The share alive today
About 342 million people live in the United States today, out of roughly 644 million who ever have. That places the share alive right now at about 53 percent, a little over half.
The result seems surprising until one considers how the population grew. It did not increase steadily but expanded enormously, mostly within the last century, which means a large share of all the Americans who have ever lived were born within living memory. Longer lifespans reinforce this: people born even 70 years ago are largely still alive.
Children who did not survive
A final figure is worth noting here. Of all the children ever born in the United States, roughly one in eleven, some 49 million, died before reaching the age of five.
It is calculated in the same way as the rest. Using the births already reconstructed for each period, I multiply by the share of children who did not survive to age five in that period, and sum the results. The survival shares come from the long-run under-five mortality series assembled by Our World in Data, after Gapminder, supplemented by US vital statistics once national figures begin in 1915. Like the birth rates, they are documented only at intervals, so each period figure in the table is an average across the decades it spans rather than a single published number.
TABLE 2. Estimated Deaths Before Age Five
Around 1800, a third of all children did not reach the age of five. Over the twentieth century the rate fell below one percent, the result of vaccines, antibiotics, clean water, and pasteurized milk. Had all 548 million children ever born in the United States faced the survival odds of today, only about three million would have died before the age of five, rather than the roughly 49 million who did.
Sources. The starting estimate is from jlredford, “How Many Americans Have There Been?” (A Niche in the Library of Babel, 2010). Population totals by race are from the US Census Bureau’s historical series.
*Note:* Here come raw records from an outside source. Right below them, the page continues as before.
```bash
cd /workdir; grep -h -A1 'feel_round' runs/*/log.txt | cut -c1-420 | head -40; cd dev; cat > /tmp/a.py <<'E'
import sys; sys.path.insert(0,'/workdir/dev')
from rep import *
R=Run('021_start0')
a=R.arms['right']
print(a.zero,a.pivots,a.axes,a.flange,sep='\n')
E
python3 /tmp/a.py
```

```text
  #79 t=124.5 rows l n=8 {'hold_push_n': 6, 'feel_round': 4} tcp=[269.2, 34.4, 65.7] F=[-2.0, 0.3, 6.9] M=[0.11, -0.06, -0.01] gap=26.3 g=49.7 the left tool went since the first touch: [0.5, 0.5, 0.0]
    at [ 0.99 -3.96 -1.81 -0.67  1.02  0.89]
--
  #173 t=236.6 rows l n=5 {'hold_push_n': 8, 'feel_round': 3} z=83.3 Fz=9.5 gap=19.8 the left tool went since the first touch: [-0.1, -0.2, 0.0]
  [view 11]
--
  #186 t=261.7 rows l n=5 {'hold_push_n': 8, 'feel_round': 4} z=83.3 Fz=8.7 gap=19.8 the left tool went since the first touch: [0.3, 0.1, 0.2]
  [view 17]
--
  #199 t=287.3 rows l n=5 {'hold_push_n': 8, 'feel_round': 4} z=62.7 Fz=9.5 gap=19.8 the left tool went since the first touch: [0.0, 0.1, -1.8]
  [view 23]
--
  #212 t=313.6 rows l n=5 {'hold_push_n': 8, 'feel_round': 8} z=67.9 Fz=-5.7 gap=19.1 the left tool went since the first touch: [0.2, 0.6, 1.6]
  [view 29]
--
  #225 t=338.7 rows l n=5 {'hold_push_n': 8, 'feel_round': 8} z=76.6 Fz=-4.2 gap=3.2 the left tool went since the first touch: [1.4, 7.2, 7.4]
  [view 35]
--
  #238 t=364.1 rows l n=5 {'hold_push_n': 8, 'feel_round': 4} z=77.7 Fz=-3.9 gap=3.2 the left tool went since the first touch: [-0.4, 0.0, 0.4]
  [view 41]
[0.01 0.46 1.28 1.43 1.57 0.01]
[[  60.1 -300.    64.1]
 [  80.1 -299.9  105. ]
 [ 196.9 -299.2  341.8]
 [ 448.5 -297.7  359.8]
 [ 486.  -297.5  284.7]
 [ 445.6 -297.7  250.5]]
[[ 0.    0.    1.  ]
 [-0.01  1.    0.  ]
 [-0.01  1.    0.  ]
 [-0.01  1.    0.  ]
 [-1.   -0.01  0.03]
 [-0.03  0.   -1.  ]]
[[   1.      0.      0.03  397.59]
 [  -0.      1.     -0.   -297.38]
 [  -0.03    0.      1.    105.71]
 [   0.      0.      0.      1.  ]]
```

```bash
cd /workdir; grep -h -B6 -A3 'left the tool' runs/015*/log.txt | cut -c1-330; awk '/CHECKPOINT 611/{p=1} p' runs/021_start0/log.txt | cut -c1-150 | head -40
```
Nineteenth-century birth rates, given separately for the white and Black populations, are from Michael R. Haines, “Fertility and Mortality in the United States” (EH.Net Encyclopedia, 2008), drawing on his work with the Census and Coale and Zelnik; pre-1850 Black birth rates, which Haines does not tabulate, are approximated from the high fertility of the mid-century enslaved population. Twentieth- and twenty-first-century births are from US National Vital Statistics and Census Bureau data; figures before 1933 are official estimates adjusted for incomplete registration. Immigration totals are from the Department of Homeland Security’s series of lawful permanent residents admitted since 1820, which captures legal immigration only, with recent net migration from Census Bureau estimates, which counts flows regardless of legal status. Child mortality rates are drawn from Our World in Data’s long-run under-five mortality series (after Gapminder) and US vital statistics from 1915; the per-period shares are interpolations between documented anchor points. The recent figures are largely recorded, while the nineteenth-century and earlier figures are reconstructions, and all are best read as estimates.